ポッペーアは、一人になると、オットーネが無実であることを期待し始めている。彼女は寝たふりをして、現れたオットーネの言い分を聞く。オットーネは無実を主張、ポッペーアはアグリッピーナの計略に感づく。そして今度はポッペーアが、ネローネを陥れる策を練り、そのためにクラウディオの訪問を受け入れる。
一方、なおも不安の消えないアグリッピーナは、パッランテとナルチーゾにさらに陰謀を働きかける。そしてクラウディオには、今日にもネローネを皇帝にするように無理やり約束させてしまう。渋々クラウディオが認めたことで、彼女は大いに喜ぶ。

第3幕
ポッペーアの部屋。彼女はオットーネに、何があっても我慢するように言って部屋に隠す。次にやってきたネローネも同様に別の場所に隠す。そして何も知らず逢い引きに来たクラウディオに、懲らしめてほしかったのは、オットーネではなくネローネだった、と言い張り、その証拠にと、隠れていたネローネを誘き出す。クラウディオは激怒。ネローネは逃げ帰ってしまう。クラウディオも追い返すと、ポッペーアとオットーネは作戦成功に喜び合う。
ネローネはアグリッピーナに泣きつくが、母親からは軽率な行動を叱られる。一方パッランテとナルチーゾは、クラウディオに、アグリッピーナがネローネを皇帝にしようとしたことを明かしてしまう。クラウディオはアグリッピーナを非難するが、彼女は自分に非はないと反論。関係者が集められる。クラウディオは初めポッペーアとネローネの結婚を命ずるが、オットーネは、皇帝になるよりもポッペーアと結婚したいと訴え、またネローネは結婚よりも皇帝になることを望む。結局、ネローネが皇帝になり、ポッペーアとオットーネが結ばれ、喜びのうちに幕となる。


音楽

 音楽の素晴らしさには、聞きながらただただ驚嘆するばかりです。どの場面もどのアリアも実に高水準。それもそのはず、彼がイタリア滞在中に作曲した声楽作品から多くが転用され使われいるのです。つまり、ヘンデルのイタリア時代の集大成なのです。

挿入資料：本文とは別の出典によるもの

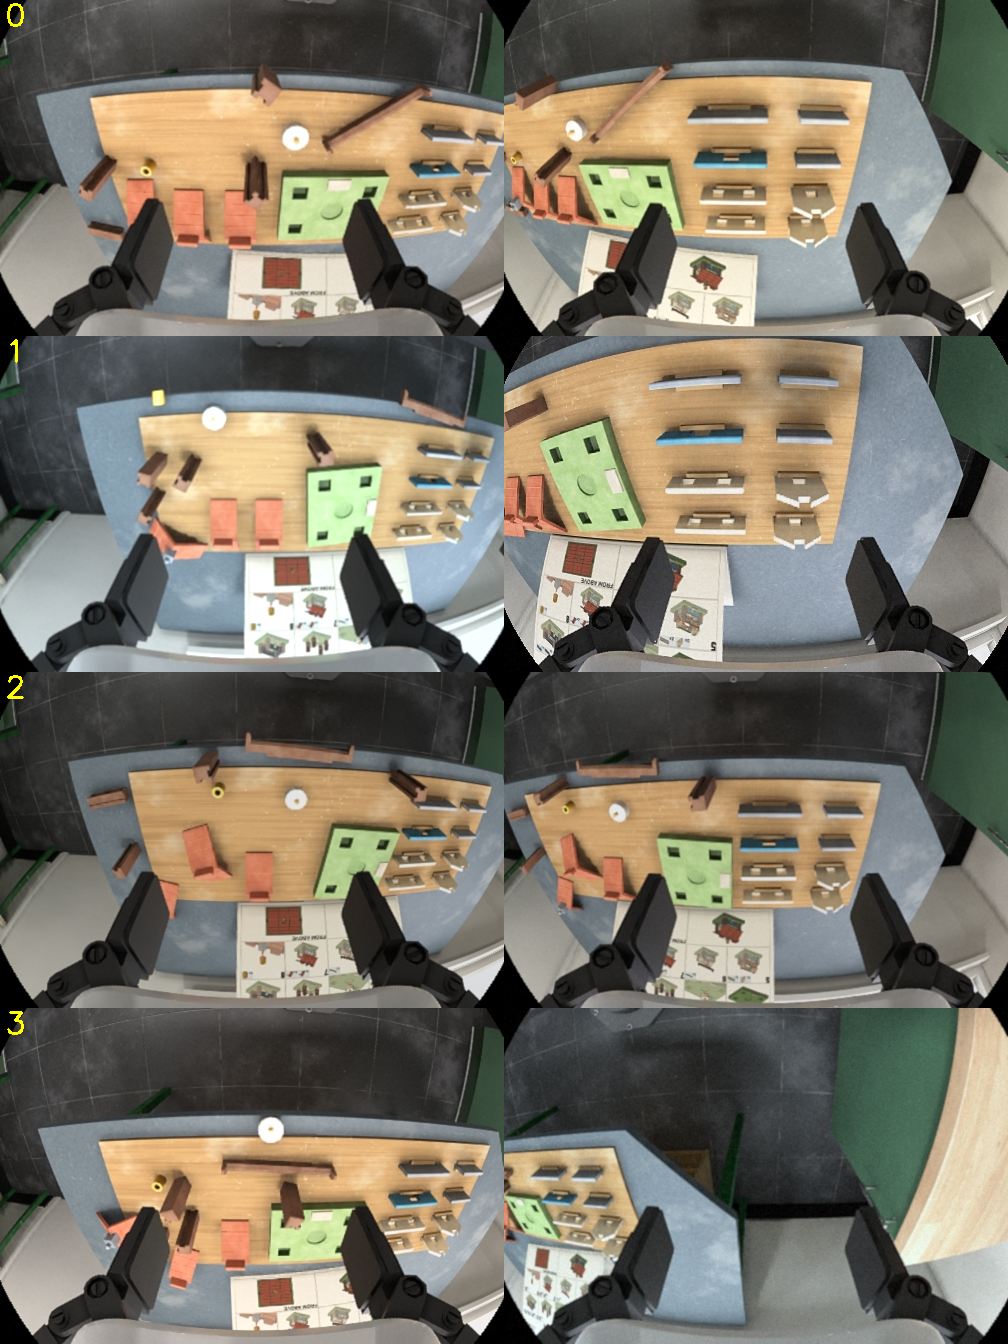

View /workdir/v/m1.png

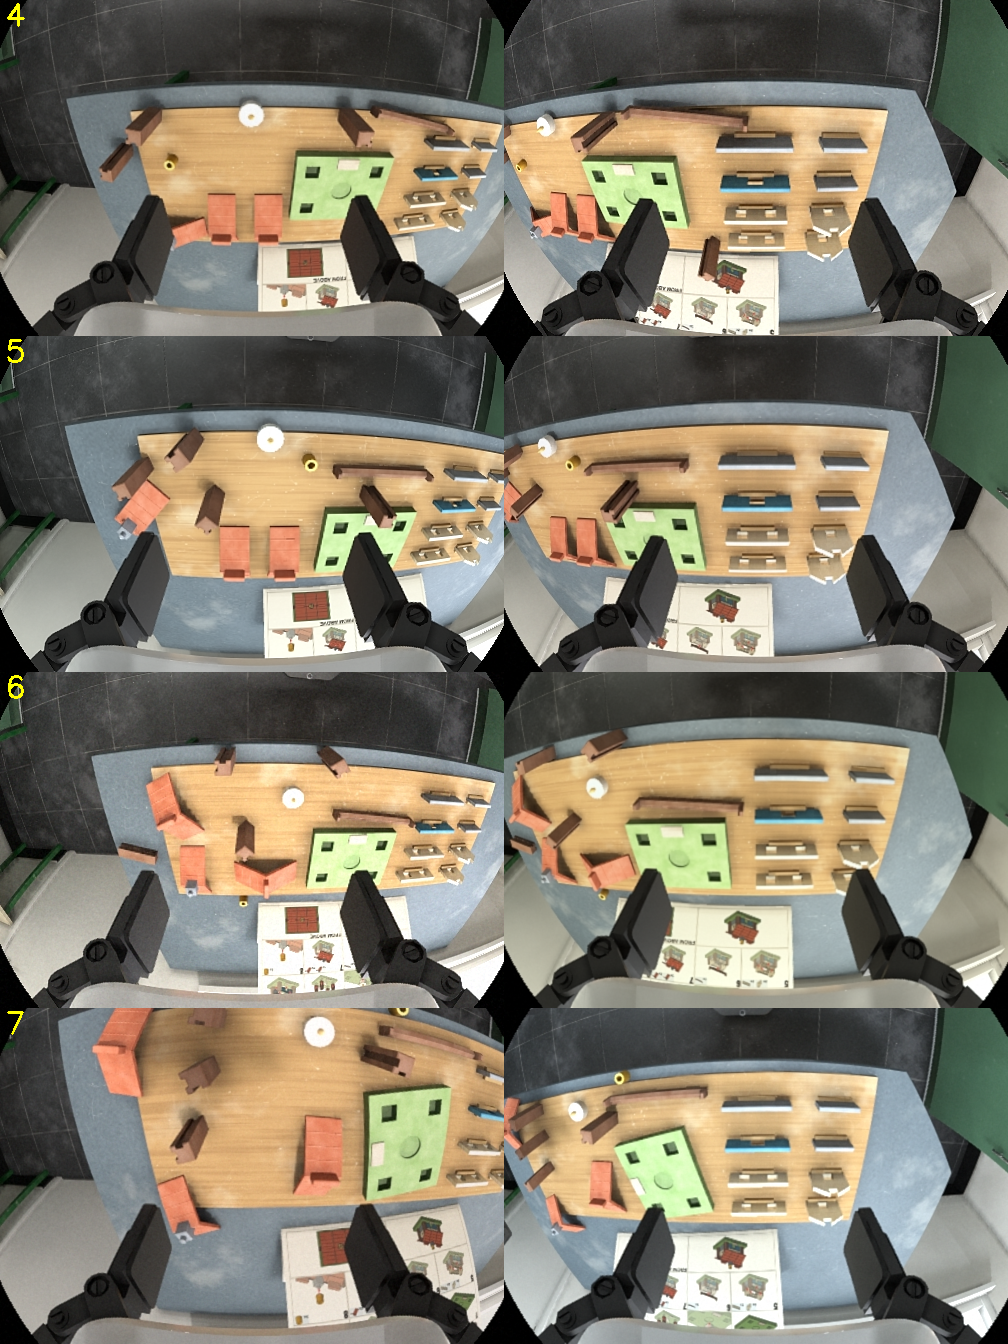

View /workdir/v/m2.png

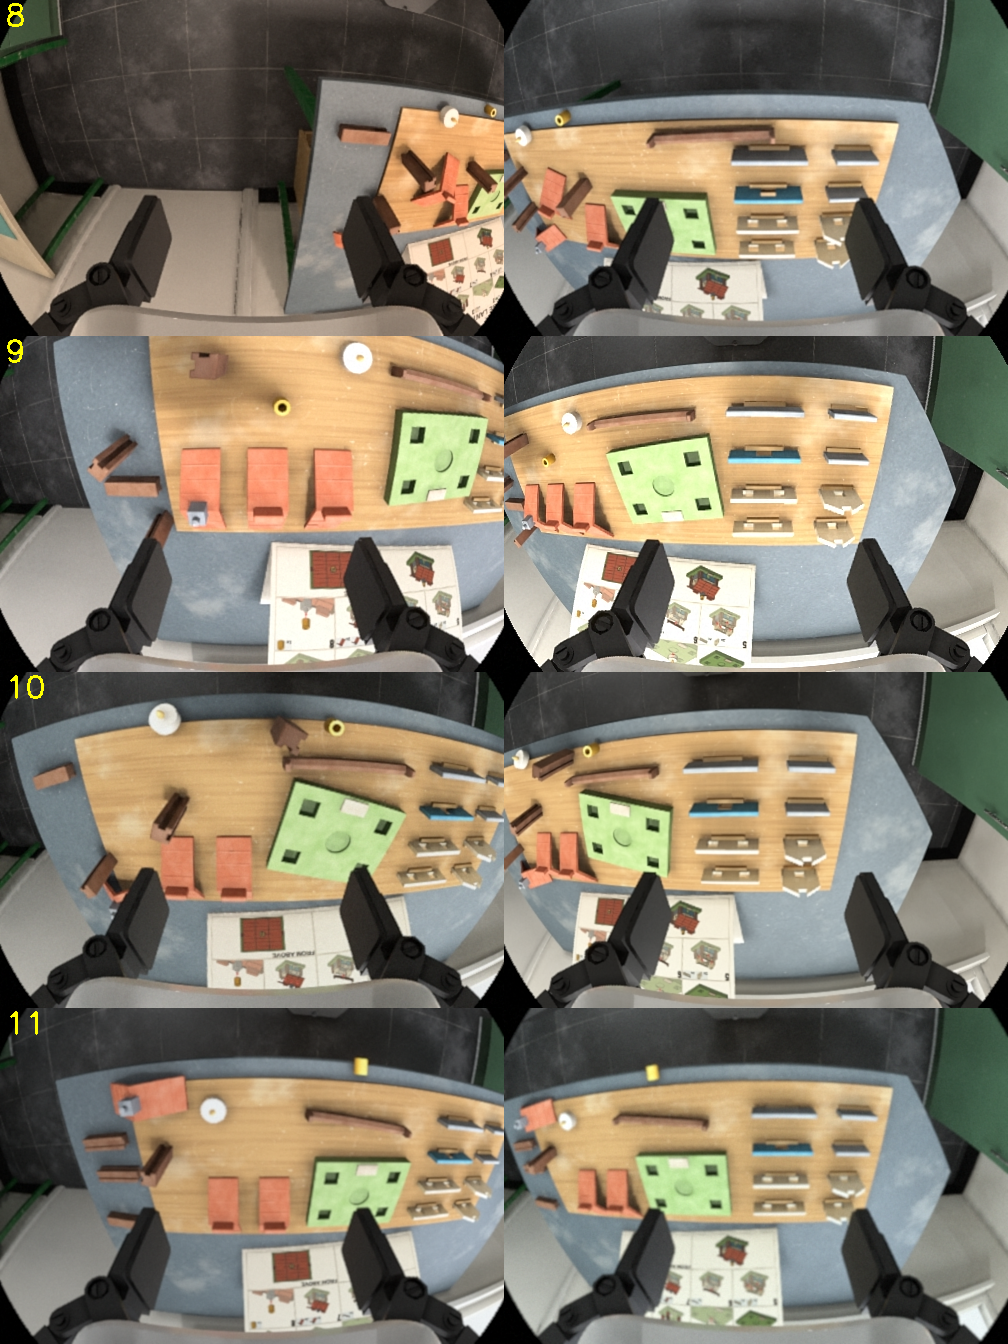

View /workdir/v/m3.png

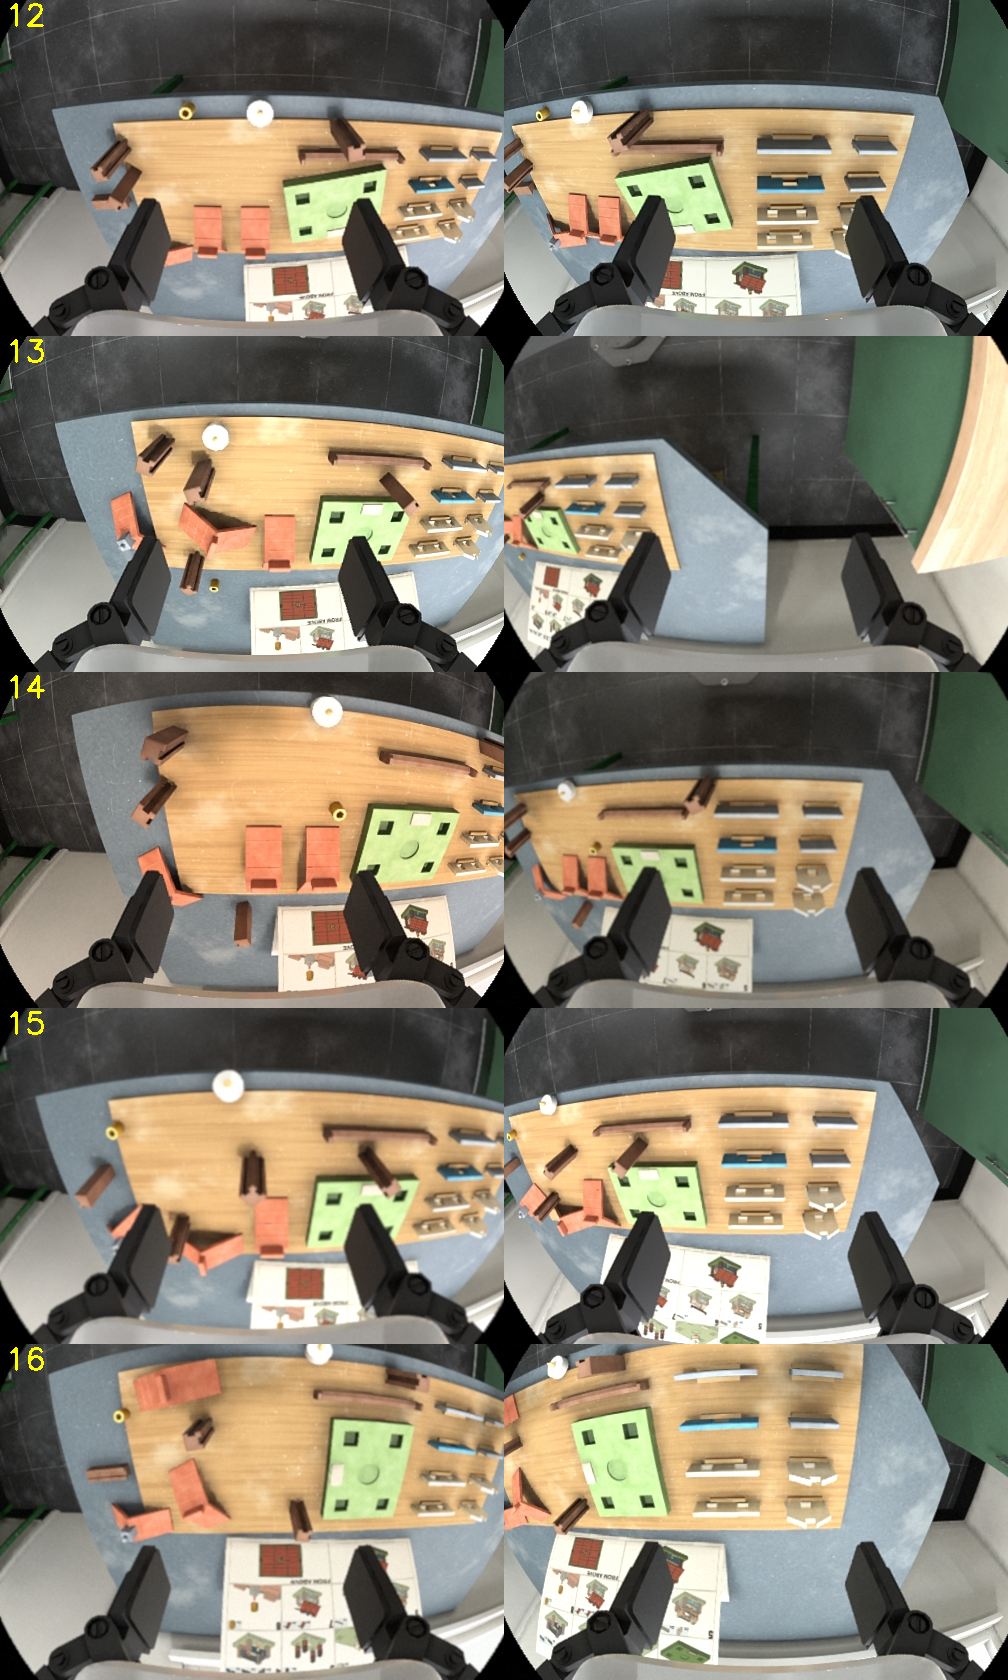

 アグリッピーナのアリアはどれも彼女のしたたかな性格を反映したもので、単に美しい声を堪能できるといったものには終わらせず一ひねりしているのがおもしろいところです。
 とりわけ異彩を放っているのが、第2幕の Pensieri, voi mi tormentate です。ここでは弦の落ちつかない引き攣ったような伴奏に悲しげなオーボエが伴い、オットーネを計略にはめたものの決して安心できないアグリッピーナの落ち着かない心情を見事に描いています。Bの部分で激しく天に救いを求める対比も見事です。
Ho un non sò chenel cor は、アグリッピーナが歌う部分はコンティヌオを全て外し、歌をTuttiで重ねるようにしています(実際にはヴァイオリンとヴィオラを重ねるでしょう)。そして歌と歌の間にオーケストラ全部を使った合手を入れることで、何とも不敵な自信を描いています。
 第2幕を締め括るOgni vento ch'al porto lo spinga(G、3/8)は、クラウディオにネローネを今日皇帝にすると約束させて喜ぶ、アグリッピーナにとっては最も平安な美しさに満ちたアリアですが、それでもBの部分ではh(ロ短調)の色彩が強くなり、彼女が決してまだ安心しきっていない ことがうかがわれます
 一方ポッペーアのアリアは、どれも若い娘らしいもの。登場のアリア Vaghe perle での、鏡の前で化粧して自分の美しさを引き立たせようとする無邪気さ、アグリッピーナにオットーネへの疑念を吹きこまれて歌う Fa quanto vuoi での怒りなどにそうした特徴が良く現れています。
 最も優れたアリアとして、オットーネが絶望に落とされた後にポッペーアが歌う Blla pur nel mio diletto が挙げられるでしょう。本当はオットーネが無実だったらいいのに、という希望を歌っているのですが、しかし音楽は苦悩する重苦しさとは正反対の、付点を多用した弾むようなもの。ポッペーアの愛の苦しみも仕返しをしてスッキリした後だからこそ、といった、若い娘の愛らしさと残酷さの微妙なバランスが見事に音楽になっているように思われます。この曲は物語の流れの転換点として重要なものです。
 第3幕にネローネを罠に落とし入れた後、オットーネとの愛の喜びに浸って歌う Bel piacere è godere fido amor! はかなり手の込んだ作りをしています。ト長調、3/8なのですが、ところどころに2/4が挟みこまれています。加えて歌が入るとバッシ(通奏低音)が黙ってしまい、ヴァイオリンとオーボエが歌とほぼユニゾンで重なります。この独特の作りから、ポッペーアの愛の勝利への自信がたっぷり感じられます。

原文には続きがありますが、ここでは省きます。